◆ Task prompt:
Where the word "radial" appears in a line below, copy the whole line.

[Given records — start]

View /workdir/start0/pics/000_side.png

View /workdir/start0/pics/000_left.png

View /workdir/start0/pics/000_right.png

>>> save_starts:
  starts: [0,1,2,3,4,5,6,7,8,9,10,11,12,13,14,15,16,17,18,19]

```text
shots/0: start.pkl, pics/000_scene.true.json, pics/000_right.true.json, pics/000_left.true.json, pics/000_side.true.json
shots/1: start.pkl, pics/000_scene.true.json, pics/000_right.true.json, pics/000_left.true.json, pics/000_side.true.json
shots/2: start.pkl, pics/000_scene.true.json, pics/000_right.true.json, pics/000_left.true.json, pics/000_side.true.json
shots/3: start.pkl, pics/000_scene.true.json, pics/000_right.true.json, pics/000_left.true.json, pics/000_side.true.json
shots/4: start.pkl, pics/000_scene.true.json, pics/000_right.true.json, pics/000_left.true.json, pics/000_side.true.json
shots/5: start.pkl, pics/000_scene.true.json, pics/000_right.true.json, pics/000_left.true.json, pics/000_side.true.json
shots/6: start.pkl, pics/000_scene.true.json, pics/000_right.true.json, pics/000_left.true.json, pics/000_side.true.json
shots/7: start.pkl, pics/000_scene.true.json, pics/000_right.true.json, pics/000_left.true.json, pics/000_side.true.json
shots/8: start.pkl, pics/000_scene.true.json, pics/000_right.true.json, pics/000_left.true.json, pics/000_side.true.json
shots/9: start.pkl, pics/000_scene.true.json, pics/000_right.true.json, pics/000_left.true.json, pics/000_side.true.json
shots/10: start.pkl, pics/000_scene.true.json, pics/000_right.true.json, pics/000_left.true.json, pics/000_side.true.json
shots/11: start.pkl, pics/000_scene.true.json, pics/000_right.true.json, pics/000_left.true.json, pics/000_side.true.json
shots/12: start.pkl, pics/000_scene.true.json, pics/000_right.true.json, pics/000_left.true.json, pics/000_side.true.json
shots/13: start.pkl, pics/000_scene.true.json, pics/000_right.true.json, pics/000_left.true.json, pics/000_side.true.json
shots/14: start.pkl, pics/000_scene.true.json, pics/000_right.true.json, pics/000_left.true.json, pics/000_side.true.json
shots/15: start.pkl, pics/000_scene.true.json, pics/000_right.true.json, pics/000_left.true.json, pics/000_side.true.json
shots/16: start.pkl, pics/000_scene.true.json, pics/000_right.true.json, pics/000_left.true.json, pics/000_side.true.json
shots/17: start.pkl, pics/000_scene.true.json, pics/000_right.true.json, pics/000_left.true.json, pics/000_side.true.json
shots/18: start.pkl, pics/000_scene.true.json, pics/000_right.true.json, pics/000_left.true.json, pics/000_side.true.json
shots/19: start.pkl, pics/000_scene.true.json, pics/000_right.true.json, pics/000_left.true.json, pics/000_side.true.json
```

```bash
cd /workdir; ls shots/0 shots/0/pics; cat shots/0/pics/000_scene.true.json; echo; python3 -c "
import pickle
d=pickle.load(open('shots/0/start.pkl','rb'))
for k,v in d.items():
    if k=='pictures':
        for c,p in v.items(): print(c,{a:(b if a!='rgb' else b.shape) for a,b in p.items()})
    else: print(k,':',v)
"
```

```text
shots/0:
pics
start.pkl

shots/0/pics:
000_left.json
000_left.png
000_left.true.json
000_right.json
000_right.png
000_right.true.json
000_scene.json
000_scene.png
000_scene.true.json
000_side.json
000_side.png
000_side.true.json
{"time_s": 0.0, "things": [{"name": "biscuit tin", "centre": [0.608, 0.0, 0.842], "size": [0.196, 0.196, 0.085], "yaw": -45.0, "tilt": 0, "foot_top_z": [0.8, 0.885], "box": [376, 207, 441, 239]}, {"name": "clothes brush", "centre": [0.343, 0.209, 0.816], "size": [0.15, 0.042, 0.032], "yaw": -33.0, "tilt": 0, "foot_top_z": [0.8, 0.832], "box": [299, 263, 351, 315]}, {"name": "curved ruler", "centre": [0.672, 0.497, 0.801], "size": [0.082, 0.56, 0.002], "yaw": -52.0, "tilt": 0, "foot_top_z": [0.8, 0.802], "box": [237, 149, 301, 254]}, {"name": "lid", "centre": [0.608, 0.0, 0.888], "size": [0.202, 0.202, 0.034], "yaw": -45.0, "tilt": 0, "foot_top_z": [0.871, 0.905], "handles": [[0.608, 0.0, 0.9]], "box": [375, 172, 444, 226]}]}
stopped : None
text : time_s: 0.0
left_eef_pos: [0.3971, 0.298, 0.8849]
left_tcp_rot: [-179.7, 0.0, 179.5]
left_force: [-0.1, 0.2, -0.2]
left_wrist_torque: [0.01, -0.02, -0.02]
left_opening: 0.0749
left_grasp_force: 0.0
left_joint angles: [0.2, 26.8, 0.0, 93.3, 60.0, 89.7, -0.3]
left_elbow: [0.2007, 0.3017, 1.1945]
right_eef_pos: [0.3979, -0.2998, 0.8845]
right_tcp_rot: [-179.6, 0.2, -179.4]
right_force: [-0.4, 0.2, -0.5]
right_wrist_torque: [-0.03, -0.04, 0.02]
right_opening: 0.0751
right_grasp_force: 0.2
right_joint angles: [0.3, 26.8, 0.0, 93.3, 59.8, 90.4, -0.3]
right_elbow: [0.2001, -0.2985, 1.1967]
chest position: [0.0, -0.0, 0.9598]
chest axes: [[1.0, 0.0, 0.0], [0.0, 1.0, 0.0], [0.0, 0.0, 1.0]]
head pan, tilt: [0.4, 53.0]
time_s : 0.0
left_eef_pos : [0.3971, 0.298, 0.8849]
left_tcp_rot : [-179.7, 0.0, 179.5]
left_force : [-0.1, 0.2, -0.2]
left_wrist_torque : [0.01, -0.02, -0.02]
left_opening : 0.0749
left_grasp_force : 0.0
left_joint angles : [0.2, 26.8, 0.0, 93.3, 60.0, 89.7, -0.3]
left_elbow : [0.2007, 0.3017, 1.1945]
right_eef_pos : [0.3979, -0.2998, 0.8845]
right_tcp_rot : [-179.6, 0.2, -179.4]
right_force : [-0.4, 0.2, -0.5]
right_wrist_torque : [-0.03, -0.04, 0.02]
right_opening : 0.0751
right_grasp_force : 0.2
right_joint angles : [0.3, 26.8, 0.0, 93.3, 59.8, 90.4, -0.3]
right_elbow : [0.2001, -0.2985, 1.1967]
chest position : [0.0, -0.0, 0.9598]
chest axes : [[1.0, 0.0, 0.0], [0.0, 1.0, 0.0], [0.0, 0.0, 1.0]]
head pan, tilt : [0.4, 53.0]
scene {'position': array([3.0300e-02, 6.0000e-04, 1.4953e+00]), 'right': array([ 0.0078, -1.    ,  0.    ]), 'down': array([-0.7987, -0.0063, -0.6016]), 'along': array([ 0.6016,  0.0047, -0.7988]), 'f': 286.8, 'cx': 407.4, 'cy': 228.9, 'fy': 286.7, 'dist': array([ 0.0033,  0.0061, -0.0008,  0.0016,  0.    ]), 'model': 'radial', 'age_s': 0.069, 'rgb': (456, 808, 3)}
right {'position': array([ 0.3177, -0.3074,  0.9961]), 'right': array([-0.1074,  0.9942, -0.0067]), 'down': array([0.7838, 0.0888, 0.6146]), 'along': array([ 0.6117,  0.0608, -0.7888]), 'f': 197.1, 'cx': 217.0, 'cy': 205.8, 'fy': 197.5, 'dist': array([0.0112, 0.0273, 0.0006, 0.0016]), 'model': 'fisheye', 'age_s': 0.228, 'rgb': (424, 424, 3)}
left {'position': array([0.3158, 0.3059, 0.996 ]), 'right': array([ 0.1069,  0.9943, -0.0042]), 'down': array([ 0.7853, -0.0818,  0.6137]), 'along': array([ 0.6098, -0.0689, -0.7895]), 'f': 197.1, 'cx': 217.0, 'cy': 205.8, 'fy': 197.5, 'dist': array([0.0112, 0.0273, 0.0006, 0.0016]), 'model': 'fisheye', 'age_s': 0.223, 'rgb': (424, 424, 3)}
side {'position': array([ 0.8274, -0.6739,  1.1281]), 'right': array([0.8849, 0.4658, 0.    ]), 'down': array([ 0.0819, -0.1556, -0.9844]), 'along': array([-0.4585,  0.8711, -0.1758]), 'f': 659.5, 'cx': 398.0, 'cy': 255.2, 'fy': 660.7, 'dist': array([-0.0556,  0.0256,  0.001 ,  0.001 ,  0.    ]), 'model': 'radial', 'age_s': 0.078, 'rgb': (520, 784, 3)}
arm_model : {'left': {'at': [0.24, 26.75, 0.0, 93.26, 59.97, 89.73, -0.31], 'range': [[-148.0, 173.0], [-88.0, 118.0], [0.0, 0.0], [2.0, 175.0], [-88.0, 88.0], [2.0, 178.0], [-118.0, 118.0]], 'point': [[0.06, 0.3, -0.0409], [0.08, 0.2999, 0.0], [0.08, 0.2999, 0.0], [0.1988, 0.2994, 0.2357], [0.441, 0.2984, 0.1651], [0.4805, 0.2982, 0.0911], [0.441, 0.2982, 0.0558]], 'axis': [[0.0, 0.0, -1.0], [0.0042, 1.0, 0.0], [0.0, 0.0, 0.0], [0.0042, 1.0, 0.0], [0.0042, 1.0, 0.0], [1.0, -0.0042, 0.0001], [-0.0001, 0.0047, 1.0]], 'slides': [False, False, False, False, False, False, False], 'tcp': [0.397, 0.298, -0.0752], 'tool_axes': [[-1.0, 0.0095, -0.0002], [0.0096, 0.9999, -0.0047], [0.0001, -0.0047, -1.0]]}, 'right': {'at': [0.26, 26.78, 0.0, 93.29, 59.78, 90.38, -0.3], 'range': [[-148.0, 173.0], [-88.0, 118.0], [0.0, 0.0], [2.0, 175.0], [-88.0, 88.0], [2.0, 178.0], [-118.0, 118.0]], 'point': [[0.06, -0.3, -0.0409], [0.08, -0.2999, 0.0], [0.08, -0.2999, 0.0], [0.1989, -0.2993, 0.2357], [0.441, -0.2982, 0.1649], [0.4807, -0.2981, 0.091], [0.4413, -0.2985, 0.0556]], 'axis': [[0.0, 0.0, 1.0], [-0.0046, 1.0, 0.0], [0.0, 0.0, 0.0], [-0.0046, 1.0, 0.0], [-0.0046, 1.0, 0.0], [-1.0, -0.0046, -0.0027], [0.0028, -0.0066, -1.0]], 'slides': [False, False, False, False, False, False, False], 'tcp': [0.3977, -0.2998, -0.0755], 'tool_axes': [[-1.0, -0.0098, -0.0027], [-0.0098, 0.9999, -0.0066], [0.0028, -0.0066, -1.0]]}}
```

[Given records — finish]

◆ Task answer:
scene {'position': array([3.0300e-02, 6.0000e-04, 1.4953e+00]), 'right': array([ 0.0078, -1.    ,  0.    ]), 'down': array([-0.7987, -0.0063, -0.6016]), 'along': array([ 0.6016,  0.0047, -0.7988]), 'f': 286.8, 'cx': 407.4, 'cy': 228.9, 'fy': 286.7, 'dist': array([ 0.0033,  0.0061, -0.0008,  0.0016,  0.    ]), 'model': 'radial', 'age_s': 0.069, 'rgb': (456, 808, 3)}
side {'position': array([ 0.8274, -0.6739,  1.1281]), 'right': array([0.8849, 0.4658, 0.    ]), 'down': array([ 0.0819, -0.1556, -0.9844]), 'along': array([-0.4585,  0.8711, -0.1758]), 'f': 659.5, 'cx': 398.0, 'cy': 255.2, 'fy': 660.7, 'dist': array([-0.0556,  0.0256,  0.001 ,  0.001 ,  0.    ]), 'model': 'radial', 'age_s': 0.078, 'rgb': (520, 784, 3)}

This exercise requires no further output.